When we find decay in a tooth, the decayed portion of the tooth needs to be removed and “filled” with composite resin, hence the name filling. First, we apply local anesthetic to fully numb the tooth. Then the decayed portion is removed with a dental drill. Now the area is thoroughly cleaned and disinfected. The final step is to place the composite resin. This is done layer by layer. Every layer is hardened with the use of a “curing” light, and then the next layer is applied. The resin is shaped to conform to the natural shape of the tooth. When the composite application is complete and hardened, we remove any high spots and polish the tooth. Now you have a filling that is basically invisible.
What can i not do after having a composite filling placed?

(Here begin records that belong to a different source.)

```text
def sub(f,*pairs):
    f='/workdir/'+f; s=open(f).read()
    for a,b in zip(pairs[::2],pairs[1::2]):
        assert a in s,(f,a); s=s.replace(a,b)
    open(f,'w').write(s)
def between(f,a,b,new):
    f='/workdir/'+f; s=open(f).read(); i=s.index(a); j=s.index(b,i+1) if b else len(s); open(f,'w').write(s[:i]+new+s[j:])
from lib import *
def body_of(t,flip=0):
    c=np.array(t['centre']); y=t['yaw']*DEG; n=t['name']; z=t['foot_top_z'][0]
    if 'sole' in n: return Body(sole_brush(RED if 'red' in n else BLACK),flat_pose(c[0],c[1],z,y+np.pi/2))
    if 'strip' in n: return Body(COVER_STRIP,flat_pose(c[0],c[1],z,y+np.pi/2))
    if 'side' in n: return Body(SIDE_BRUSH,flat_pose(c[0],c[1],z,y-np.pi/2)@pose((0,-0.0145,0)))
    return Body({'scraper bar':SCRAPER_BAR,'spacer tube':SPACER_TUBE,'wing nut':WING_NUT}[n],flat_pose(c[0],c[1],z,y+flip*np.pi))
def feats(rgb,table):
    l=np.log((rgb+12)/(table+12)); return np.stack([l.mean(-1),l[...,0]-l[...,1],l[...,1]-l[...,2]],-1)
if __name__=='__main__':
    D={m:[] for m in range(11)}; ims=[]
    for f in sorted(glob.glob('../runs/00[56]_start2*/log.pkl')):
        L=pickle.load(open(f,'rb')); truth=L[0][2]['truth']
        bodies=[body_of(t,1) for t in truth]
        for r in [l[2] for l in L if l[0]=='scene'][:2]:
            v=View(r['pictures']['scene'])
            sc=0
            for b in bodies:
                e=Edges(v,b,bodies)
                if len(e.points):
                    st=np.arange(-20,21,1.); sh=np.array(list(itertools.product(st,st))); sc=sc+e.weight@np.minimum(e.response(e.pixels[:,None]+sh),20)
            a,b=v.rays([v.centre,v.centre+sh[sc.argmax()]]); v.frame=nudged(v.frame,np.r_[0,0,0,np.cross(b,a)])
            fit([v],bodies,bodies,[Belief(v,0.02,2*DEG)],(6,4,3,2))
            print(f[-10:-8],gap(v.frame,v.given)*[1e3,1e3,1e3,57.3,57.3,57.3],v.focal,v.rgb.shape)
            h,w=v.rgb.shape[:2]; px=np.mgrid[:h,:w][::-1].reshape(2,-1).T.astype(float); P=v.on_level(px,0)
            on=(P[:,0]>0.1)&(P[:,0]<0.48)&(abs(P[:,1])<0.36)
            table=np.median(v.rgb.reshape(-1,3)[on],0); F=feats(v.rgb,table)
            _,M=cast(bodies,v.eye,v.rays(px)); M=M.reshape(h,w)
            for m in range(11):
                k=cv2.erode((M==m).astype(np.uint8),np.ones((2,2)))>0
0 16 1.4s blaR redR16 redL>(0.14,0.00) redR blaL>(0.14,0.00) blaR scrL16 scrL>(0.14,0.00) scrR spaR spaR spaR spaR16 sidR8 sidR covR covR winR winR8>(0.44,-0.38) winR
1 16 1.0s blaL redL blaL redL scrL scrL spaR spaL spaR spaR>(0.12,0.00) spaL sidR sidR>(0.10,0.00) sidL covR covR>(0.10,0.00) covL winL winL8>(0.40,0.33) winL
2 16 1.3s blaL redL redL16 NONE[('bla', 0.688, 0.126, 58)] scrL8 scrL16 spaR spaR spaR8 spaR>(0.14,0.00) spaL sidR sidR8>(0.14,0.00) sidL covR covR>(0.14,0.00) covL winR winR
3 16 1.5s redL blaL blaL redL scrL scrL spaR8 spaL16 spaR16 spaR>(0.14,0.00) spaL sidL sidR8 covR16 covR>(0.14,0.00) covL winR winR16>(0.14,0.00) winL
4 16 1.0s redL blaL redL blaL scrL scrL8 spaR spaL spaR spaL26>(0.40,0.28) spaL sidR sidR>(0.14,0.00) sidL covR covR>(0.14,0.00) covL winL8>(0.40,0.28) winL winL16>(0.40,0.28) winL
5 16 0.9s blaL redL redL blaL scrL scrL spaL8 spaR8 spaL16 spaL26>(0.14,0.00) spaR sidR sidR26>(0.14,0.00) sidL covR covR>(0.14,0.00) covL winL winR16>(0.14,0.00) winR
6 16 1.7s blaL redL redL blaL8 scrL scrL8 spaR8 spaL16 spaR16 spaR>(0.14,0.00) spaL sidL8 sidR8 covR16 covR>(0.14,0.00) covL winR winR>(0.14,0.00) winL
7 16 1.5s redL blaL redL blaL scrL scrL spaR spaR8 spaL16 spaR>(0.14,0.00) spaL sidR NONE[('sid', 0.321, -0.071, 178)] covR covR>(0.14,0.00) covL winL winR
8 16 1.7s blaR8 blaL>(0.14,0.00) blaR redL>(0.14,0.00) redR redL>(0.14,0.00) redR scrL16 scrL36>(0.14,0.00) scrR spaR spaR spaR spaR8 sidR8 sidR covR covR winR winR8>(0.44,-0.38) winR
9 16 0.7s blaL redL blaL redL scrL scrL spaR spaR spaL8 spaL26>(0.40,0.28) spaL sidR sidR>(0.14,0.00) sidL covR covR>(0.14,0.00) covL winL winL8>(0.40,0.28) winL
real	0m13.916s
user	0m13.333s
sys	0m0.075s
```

No, the curing method for the composite resin is instantaneous. Once your tooth is filled, you can chew and eat normally.
How do I care for a composite filling?
The care of your composite fillings is no different than for an old silver amalgam filling — brush twice daily for two minutes with an ADA-approved toothpaste and floss one a day. Because silver amalgam fillings tend to sometimes begin to lift just a bit as they near their lifespan, that created openings for decay to sometimes form around them. That doesn’t happen with composite, which is another nice aspect of tooth-colored fillings.
Can composite fillings fall out?
The chances of a composite filling falling out are very low. This is because these fillings are not so much placed down into the tooth, as with silver amalgam, as they are bonded to the tooth surface. This really makes them a part of the tooth, and because of this, they add some strength to the tooth.
How long will my composite fillings last?
The problem with using composite resin for fillings was that it wasn’t anywhere near as durable as silver amalgam. That’s why many practices resisted using resin, except for small fillings on non-molars. Over the past decade or so that has changed. Thanks to various technological advances, the strength and durability of composite resin fillings is roughly equivalent to that of silver amalgam. The average lifespan for these fillings (and for amalgam) is about 12 years. This lifespan can be far longer; it depends on the patient.